The Roman Catholic Church and the Peoples Republic of China are set to sign an agreement, which would formally end the hostilities between these two entities. The Chinese government will formally acknowledge the Pope as the leader of the Catholic Church in China. In exchange, the Pope will reinstate ex-communicated Bishops selected by the Communist Party to lead Catholics on the Chinese mainland. In this context, it is worth reviewing the shifts and evolutions of Catholicism in global politics.

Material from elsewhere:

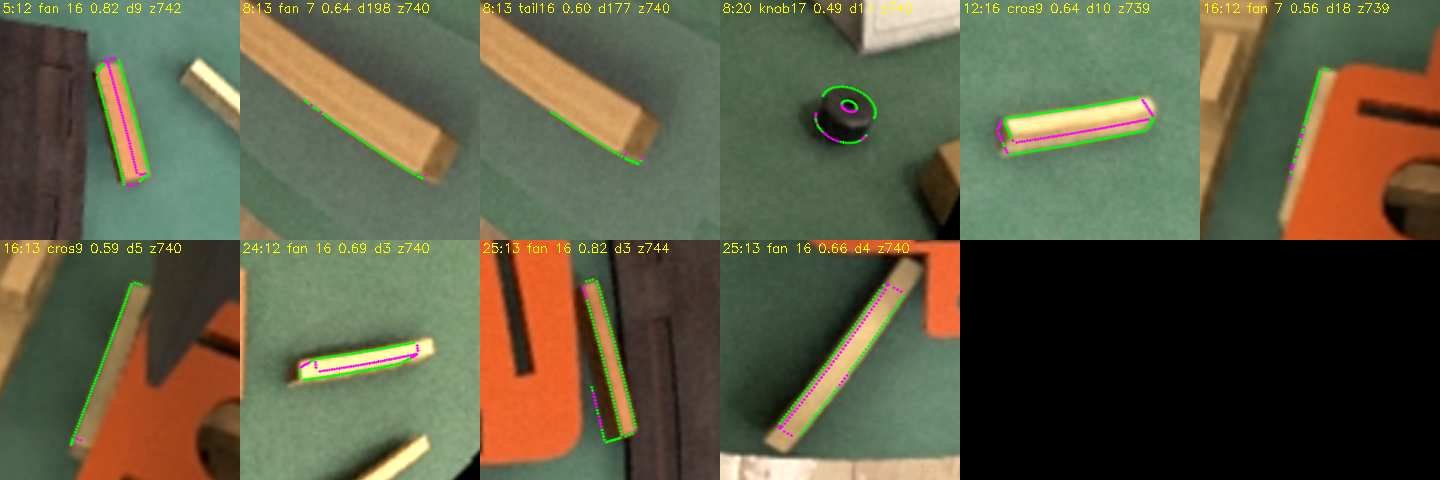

Opposing Capitalism and Marxism
Surprising as it may be to many Republicans in the United States, the Roman Catholic Church officially opposes capitalism. In fact, clerical anti-capitalism predates Marxism by centuries. As the merchant class was emerging in Europe, Catholic theology tended to uphold the “natural order” represented in the feudal hierarchy. The church saw the marketplace as a sinful mess of greed and anarchy. Gutenberg’s printing press, which led to the translation and widespread publication of the Bible, and eventually the Protestant Reformation, is seen as the opening shot act in the struggle resulting in the eventual rise of liberal democratic nation-states and the market. Papal proclamations that shifted regulations on money-lending laid the foundations for modern finance. For example, the roots of the titanic institution known as Bank of America can be traced back to early Italian bankers, who emerged as the church loosened its restrictions on Usury.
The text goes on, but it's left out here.